3. Remember bonding requirements. Since many construction companies have significant bonding requirements, a proper ESOP structure must be in place. Delays in approving an ESOP transaction can occur if the bond is provided too late, as their own approval process takes time.
4. Spend time researching who to hire to help you through the ESOP process. Haber notes that it may require an investment banker, attorney, accountant, trustee, archivist (for required Department of Labor compliance), ESOP advisor, and other professionals, but “the benefits the outweigh the costs”. It’s also important to find advisors who know the industry well. C&E companies have unique stakeholders, including unionized employees and surety companies, that must be considered in an ESOP process.
5. Talk to others in the industry who have completed an ESOP – McDermott says the construction ESOP community is “very accessible and gives advice” to those considering an ESOP, and he speaks frequently to companies considering them, as does Rundquist at Rosendin.

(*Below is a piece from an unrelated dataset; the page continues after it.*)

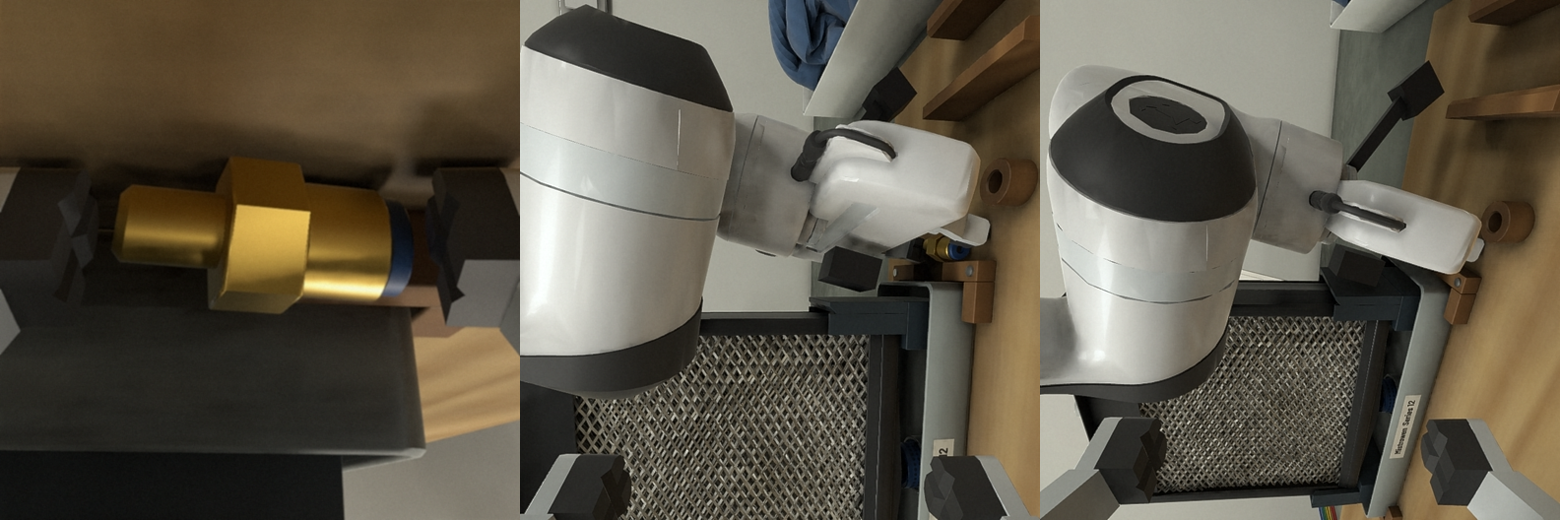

Allow me one final observation: having advised hundreds of companies undergoing a recapitalization or change of ownership, don’t let the seemingly complicated ESOP structure and transaction keep you from considering it. The success rate of ESOPs in the construction industry is very high, given that they represent the largest percentage of ESOPs among the top 100. They include Hensel Phelps (Greeley, Colorado); Sundt Construction (Temple, Ariz.); Swinerton Builders (San Francisco); JMT (Hunt Valley, Md.), all with ESOPs created 40 or more years ago.
Having an ESOP has worked really well for these long-term industry leaders, and it could also be the case for your business.